Iran Democracy Monitor No. 220

Related Categories: Arms Control and Proliferation; Human Rights and Humanitarian Issues; Islamic Extremism; Terrorism; Global Health; Iran; Middle East

IRAN'S REGIME CONTINUES TO STRUGGLE WITH COVID...
The coronavirus crisis in Iran continues to worsen, exacerbated by leadership failures and disastrous political choices on the part of the Iranian regime. Last year, Iran's Supreme Leader, Ali Khamenei, banned the import of U.S. or British vaccines - forcing the country's health professionals to rely on Russian and Chinese remedies of dubious efficacy as part of their national response to the pandemic. Vaccination has also lagged within the Islamic Republic, and as of August just five million out of Iran's population of nearly 85 million had received both doses of some type of vaccine. Mortality rates relating to the pandemic, meanwhile, remain high - but accurate tallies are difficult, because Iranian authorities have obscured statistics by only recording COVID-19 deaths when there has been a positive PCR test. In addition, human rights lawyers and activists have been persecuted for criticizing the shortage of medicine and hospital beds.

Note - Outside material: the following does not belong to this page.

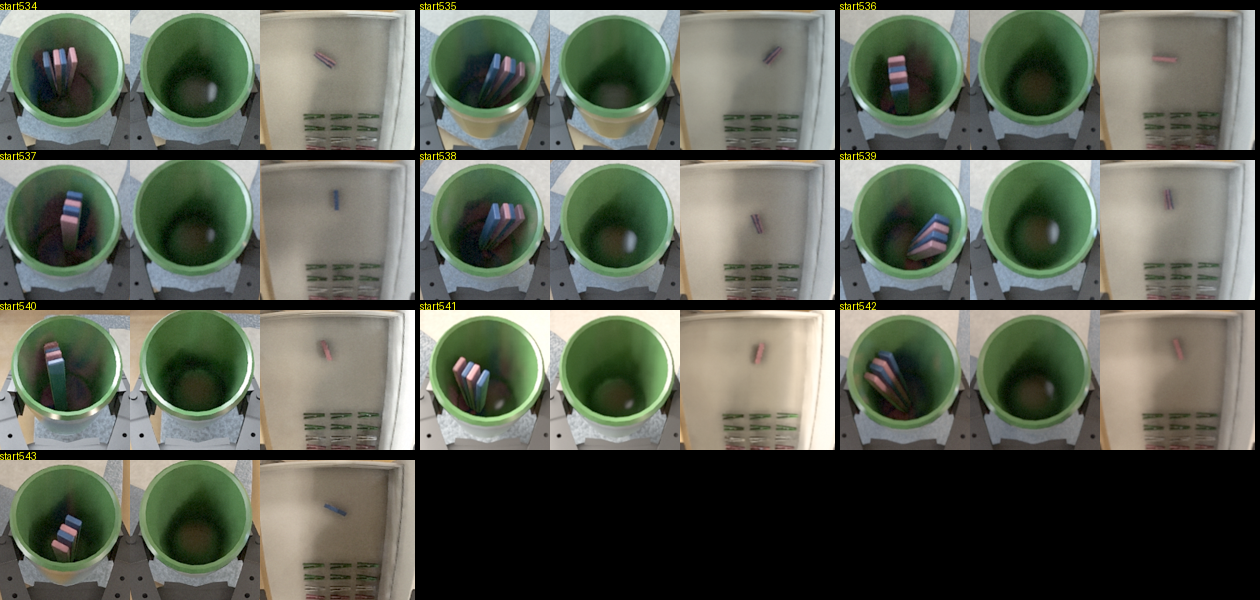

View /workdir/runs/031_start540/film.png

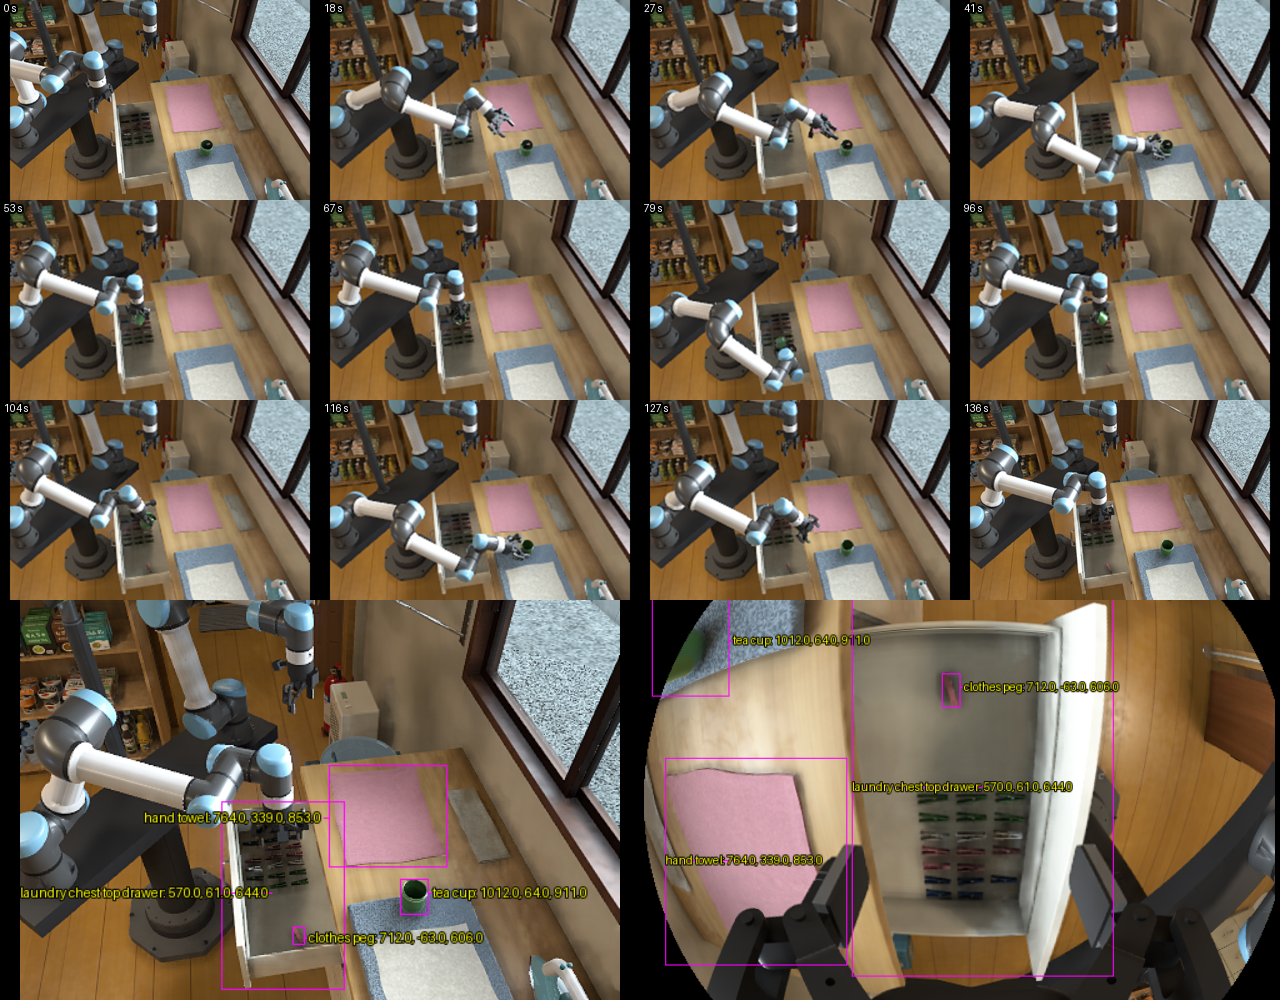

Regime officials have blamed the country's pandemic woes on the West, but the claim does not stand up to scrutiny. Although Iran continues to face an array of financial sanctions, the U.S. has issued exemptions for the purchase of vaccines, tests, ventilators, oxygen tanks, and other humanitarian supplies. Iran's regime, however, has lagged in doing so. The Islamic Republic's current plan is to release its own vaccine – called COVIran Barekat – and produce 50 million doses of the treatment by this Fall. However, there is reason to believe that this timeline will slip, perhaps substantially so. (Human Rights Watch, August 19, 2021)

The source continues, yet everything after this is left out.